Registers a new workflow type and its configuration settings in the specified domain.
The retention period for the workflow history is set by the RegisterDomain action.
Access Control
You can use IAM policies to control this action's access to Amazon SWF resources as follows:
If the caller does not have sufficient permissions to invoke the action, or the parameter values fall outside the specified constraints, the action fails. The associated event attribute's cause parameter will be set to OPERATION_NOT_PERMITTED. For details and example IAM policies, see Using IAM to Manage Access to Amazon SWF Workflows .
See also: AWS API Documentation
:example: response = client.register_workflow_type(
domain='string',
name='string',
version='string',
description='string',
defaultTaskStartToCloseTimeout='string',
defaultExecutionStartToCloseTimeout='string',
defaultTaskList={
'name': 'string'
},
defaultTaskPriority='string',
defaultChildPolicy='TERMINATE'|'REQUEST_CANCEL'|'ABANDON',
defaultLambdaRole='string'
)
:type domain: string
:param domain: [REQUIRED]
The name of the domain in which to register the workflow type.
:type name: string
:param name: [REQUIRED]
The name of the workflow type.
The specified string must not start or end with whitespace. It must not contain a : (colon), / (slash), | (vertical bar), or any control characters (u0000-u001f | u007f - u009f). Also, it must not contain the literal string quotarnquot.
:type version: string
:param version: [REQUIRED]
The version of the workflow type.
Note
The workflow type consists of the name and version, the combination of which must be unique within the domain. To get a list of all currently registered workflow types, use the ListWorkflowTypes action.

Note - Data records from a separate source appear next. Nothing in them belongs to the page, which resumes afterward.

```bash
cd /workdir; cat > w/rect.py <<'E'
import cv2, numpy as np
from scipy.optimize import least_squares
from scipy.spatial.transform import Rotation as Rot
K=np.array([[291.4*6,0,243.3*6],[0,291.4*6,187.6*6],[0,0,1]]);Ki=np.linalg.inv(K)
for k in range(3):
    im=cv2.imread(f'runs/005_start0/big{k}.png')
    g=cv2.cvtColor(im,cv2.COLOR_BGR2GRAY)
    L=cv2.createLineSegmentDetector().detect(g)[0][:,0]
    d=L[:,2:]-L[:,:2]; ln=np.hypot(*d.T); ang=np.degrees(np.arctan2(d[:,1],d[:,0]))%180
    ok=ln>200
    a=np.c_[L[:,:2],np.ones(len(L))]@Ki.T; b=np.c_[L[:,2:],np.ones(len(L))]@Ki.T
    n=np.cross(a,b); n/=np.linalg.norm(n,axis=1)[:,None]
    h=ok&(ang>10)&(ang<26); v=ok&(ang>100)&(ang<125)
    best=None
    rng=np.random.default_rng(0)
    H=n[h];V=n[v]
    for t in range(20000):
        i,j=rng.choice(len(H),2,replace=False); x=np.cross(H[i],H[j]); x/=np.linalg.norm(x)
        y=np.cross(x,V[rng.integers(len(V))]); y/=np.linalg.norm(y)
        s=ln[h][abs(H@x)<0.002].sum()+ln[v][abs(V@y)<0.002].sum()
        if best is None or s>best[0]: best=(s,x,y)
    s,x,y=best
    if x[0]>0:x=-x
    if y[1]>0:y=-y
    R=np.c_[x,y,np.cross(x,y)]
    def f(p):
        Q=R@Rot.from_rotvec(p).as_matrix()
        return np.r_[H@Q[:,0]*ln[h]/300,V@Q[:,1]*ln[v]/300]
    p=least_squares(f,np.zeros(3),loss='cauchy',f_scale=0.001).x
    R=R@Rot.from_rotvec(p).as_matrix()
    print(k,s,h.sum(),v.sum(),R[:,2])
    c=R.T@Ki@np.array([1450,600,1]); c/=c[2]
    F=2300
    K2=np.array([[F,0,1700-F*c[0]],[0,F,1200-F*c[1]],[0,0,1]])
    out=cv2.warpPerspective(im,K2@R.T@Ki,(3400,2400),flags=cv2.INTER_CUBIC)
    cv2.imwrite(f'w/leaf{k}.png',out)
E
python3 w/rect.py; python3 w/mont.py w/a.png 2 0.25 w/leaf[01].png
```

The specified string must not start or end with whitespace. It must not contain a : (colon), / (slash), | (vertical bar), or any control characters (u0000-u001f | u007f - u009f). Also, it must not contain the literal string quotarnquot.
:type description: string
:param description: Textual description of the workflow type.
:type defaultTaskStartToCloseTimeout: string
:param defaultTaskStartToCloseTimeout: If set, specifies the default maximum duration of decision tasks for this workflow type. This default can be overridden when starting a workflow execution using the StartWorkflowExecution action or the StartChildWorkflowExecution decision.
The duration is specified in seconds; an integer greater than or equal to 0. The value 'NONE' can be used to specify unlimited duration.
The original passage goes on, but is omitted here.